Chronique urmaine: « Ça suffit les bras cassés! »

28 01 2009

Janvier, il fait froid, il neige abondamment. Le vent souffle en rafale près du métro Place d’Arme. Julien l’abominable homme des neiges marche lentement, ces petites jambes et sont habit de neige le ralentissent énormément. L’enfant de trois ans s’amuse dans cette tempête qui pour nous semble LA tempête de l’année. Julien lui glisse en s’esclaffant de rire à chaque descente dans la pente en angle devant le palais. En haut de la pente s’impatiente Pierre, le père, qui regarde le petit faire. À plat ventre Julien ressemble plus à une tortue sur le dos, incapable de se relever il rit, il crie, il gigote et se relève péniblement. Il s’élance vers le haut de la petite cote de quatre pieds, avançant de deux pas pour en reculer d’un. « Allez viens Julien, on rentre! » s’écrit Pierre autoritaire mais calme. Le petit n’écoute pas, dans la noirceur éclairé que de quelques lampadaire le petit près de son père esquive la poigne de Pierre pour dévaler à nouveau la pente cette fois ci en roulant sur le coté, son rire flotte dans les airs comme l’odeur des biscuits de fortune fait à deux pas d’où il se trouve. Les gens qui terminent le boulot évitent le passage de Julien qui déboule de neige vers le pied de la pente enneigée. Les gens semblent amusés, certain s’ils s’écoutaient vraiment se joindrait à Julien pour profiter du bon temps eux aussi, après tout c’est vendredi et pour beaucoup la semaine est finie. Se relève en bout de côte Julien qui titube étourdi d’avoir tourner sur lui-même ainsi. Et s’élance comme un remonte pente dans la neige, donnant le sourire au gens qui le voit faire, mais son père récidive « C’est assez, on doit rentrer! » fatigué de sa semaine, épuisé de la routine.
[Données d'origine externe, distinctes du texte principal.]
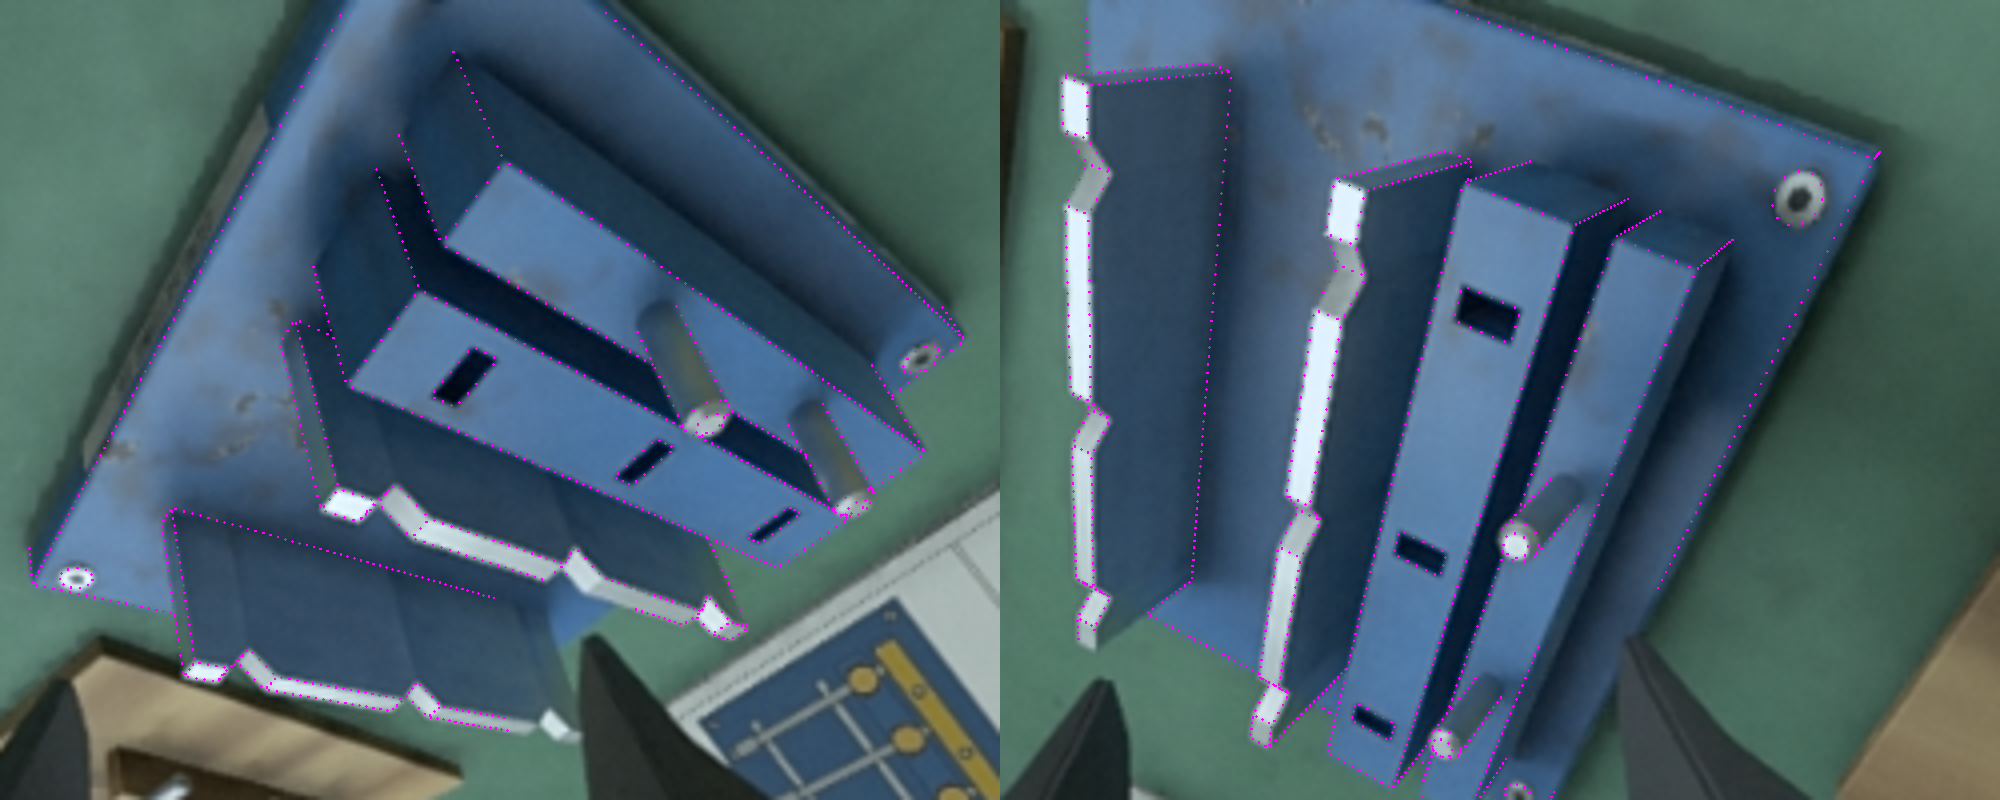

Julien sourd par le bonnet, le foulard et le capuchon qui lui couvre la tête déjoue habilement son père pour dévaler, voir avaler la pente à nouveau avec un rire qui sonne écho dans cet endroit isolé où il glisse jusqu’en bas et tombe sur le coté. Pierre furieux, le suivait de près et quand Julien aperçoit la main de son père qui s’élance vers lui, ne peut que s’écrier de peur « Papa, ça suffit les bras cassés! ».